If output has already started then Composr will give you your details in an info box at the bottom of the displayed screen; otherwise you'll get a text dump.

This is very useful when stepping through code. Often bugs are because you are using the wrong data types (e.g. Tempcode objects being treated as strings). Temporarily placing inspect calls in your code and moving them along as you analyse exactly what is happening is a good way to test exactly what is happening for the occasions when the automatic stack dumps are not available or do not reveal the real cause of the problem.

If you have an IDE with a debugger then this is better, but we find most developers do not have one, and also PHP debuggers tend to be quite unreliable. This old fashioned manual technique of manually tracing through code works well if you are quick at making changes and refreshing the browser window.

Stack traces

Composr will show a "stack trace" if it receives an error it treats fatally (a fatal error is one that terminates normal execution – because execution cannot finish). These stack traces are amazingly good at helping you find bugs, so if you get one have a close look at it.

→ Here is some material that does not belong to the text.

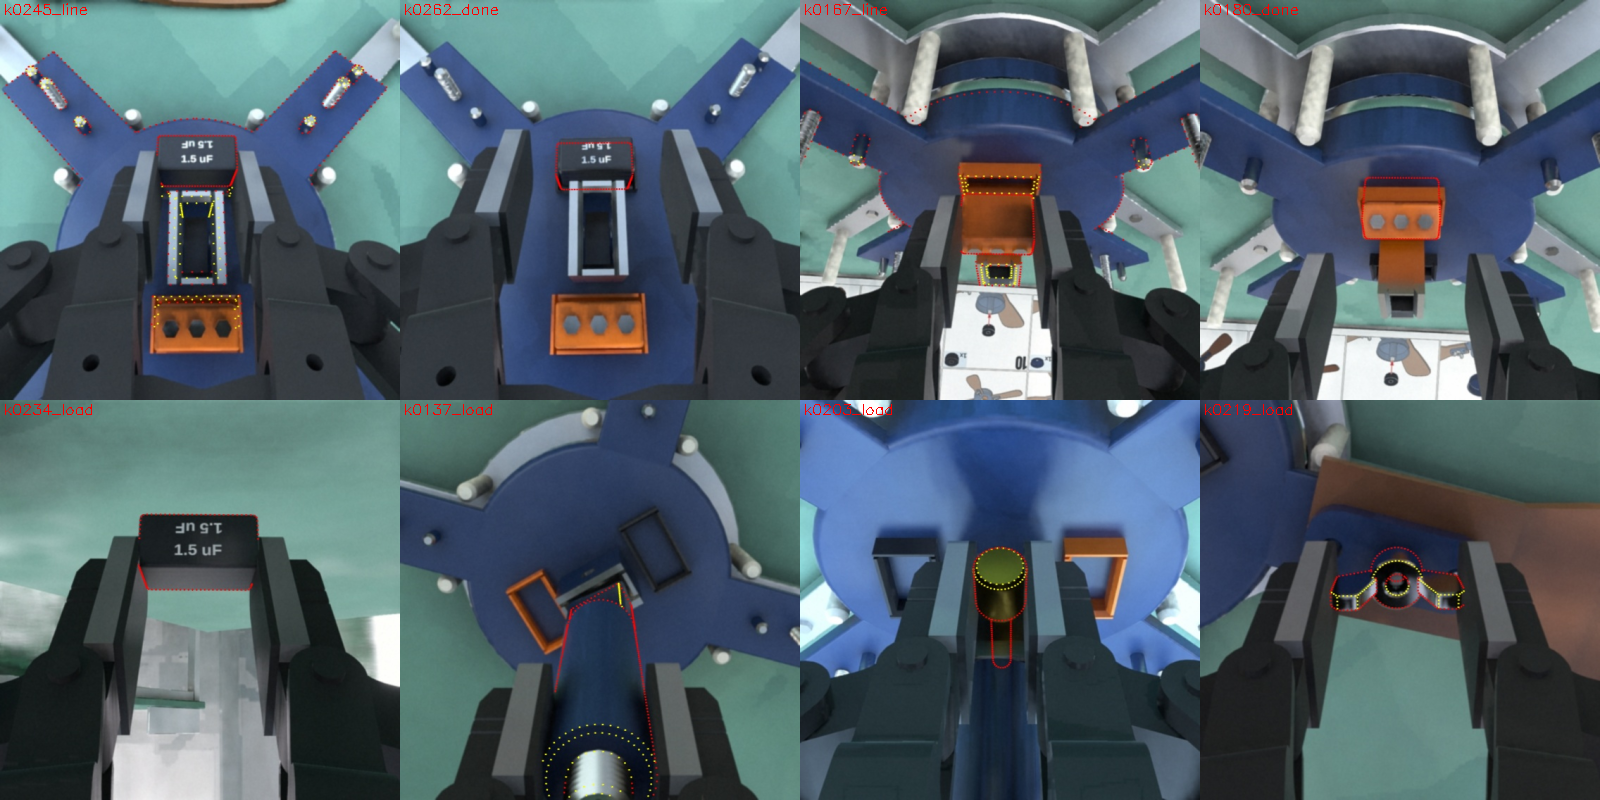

A stack trace indicates the function call chain from the call of the script handling your current URL (at the bottom) to where Composr failed (near the top). In other words, as you look through the trace you are looking back through each function call all the way back to the top level script that the URL is calling. It doesn't show what the code has finished doing, only what it was doing when it failed and the function call chain that led to that action. At any level you can see the file the call was on, the line number, the function called from that line, and the arguments passed to that function (although large arguments like big arrays and Tempcode are omitted).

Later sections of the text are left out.